Ultimately, a demonstrated synchroneity of the Shuram anomaly equivalent excursions on all continental fragments is a fundamental step towards understanding its origin as a primary oceanographic phenomenon. A non-coeval interpretation will clearly point out to diagenetic alteration of the carbonate material and furthermore questions Neoproterozoic global correlation mainly reconstructed from the δ13C record (Halverson et al., 2005; Knoll et al., 2004).
8 Conclusions
The study of different Ediacaran aged 87Sr/86Sr record of several continental masses leads to the following conclusions:
- • A δ13C excursion of the magnitude and duration of the Shuram/Wonoka anomaly, if representative of a primary oceanographic signal, should be coeval in different sections on different continental margins. Indeed it has to be repeated everywhere connected to the global ocean to rule out diachronous diagenetic imprints. Correlations solely based on the sparse available radiometric ages are currently not able to address robustly the synchroneity issue.
- • This study proposes a critical test of this hypothesis by using strontium isotopes as an independent chronometer to better time constrain individual pieces of Ediacaran stratigraphy that otherwise only relies on a few, often weak, radiometric age constraints. This new composite section validates the Shuram/Wonoka excursion reproducibility and synchroneity at the global scale and proposes a negative δ13C shift reaching a nadir > −10‰ around 600 Ma and followed by a steady recovery towards positive values ending around 550 Ma. This negative excursion is recorded in many different basins on several continental fragments (Oman, Australia, Siberia, China, Scandinavia) supporting its origin as a primary oceanographic signal.

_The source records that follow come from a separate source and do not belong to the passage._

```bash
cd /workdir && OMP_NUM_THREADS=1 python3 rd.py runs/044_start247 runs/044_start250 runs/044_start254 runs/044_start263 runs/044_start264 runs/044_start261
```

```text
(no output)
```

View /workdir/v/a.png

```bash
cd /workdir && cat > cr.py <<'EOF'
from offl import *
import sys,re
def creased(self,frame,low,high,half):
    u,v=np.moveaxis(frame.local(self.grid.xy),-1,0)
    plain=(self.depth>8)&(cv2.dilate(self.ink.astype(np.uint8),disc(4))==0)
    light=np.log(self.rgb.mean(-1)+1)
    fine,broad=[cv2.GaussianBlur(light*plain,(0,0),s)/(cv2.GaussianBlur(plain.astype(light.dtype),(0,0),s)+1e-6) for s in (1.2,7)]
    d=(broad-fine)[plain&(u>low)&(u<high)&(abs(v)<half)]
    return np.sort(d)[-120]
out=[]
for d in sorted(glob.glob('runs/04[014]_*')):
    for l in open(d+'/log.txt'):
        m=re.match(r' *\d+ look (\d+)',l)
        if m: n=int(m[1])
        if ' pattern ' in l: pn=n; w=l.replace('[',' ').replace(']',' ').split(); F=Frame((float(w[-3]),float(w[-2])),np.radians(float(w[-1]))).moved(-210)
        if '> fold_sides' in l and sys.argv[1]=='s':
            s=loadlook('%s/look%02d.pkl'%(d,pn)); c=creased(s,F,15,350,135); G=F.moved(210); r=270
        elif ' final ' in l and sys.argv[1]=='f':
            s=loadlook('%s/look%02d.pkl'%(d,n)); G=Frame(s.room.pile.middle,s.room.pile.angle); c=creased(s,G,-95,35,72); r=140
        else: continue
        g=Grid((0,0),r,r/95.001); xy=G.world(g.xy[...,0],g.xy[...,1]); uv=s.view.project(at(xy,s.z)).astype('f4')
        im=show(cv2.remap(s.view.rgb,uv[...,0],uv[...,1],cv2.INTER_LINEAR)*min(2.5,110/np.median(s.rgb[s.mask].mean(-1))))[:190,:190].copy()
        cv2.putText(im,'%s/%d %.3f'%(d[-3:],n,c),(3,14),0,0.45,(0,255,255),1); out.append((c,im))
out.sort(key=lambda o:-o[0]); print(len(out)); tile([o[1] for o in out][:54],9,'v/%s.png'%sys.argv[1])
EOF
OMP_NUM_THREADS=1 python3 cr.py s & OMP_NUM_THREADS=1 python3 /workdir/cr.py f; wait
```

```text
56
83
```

- • The Shuram/Wonoka excursion is a secular phenomenon spanning a few tens of millions of years and is therefore representative of the changing global ocean value in steady state condition. The exogenic cycle must have functioned with very different, and currently unrecognized, controls than during the Phanerozoic (Bartley and Kah, 2004) probably involving a large carbon reservoir with much longer residence time (Rothman et al., 2003) or a protracted release of significant light carbon. The strongly negative δ13C excursions (Fig. 1) could imply oxidation of such a large reservoir of organic carbon (Fike et al., 2006; Peltier et al., 2007; Rothman et al., 2003). A primary marine interpretation for this data has significant implications for the interrelationship of evolutionary events and the carbon cycle that has not been fully explored (Peltier et al., 2007) and could record oxidation of this organic carbon reservoir with draw down of atmospheric oxygen. The end of the oxidation event around 550 Ma would allow p02 to build up sufficiently to impact metazoan evolution.
Acknowledgements
Swiss national research project (Number: PBEZ2-115170) is thanked for financial support. Petroleum Development Oman and especially Jan Schreurs are thanked for long time support. This is a contribution to the IGCP-512 project. Anonymous reviewers helped to improve the manuscript.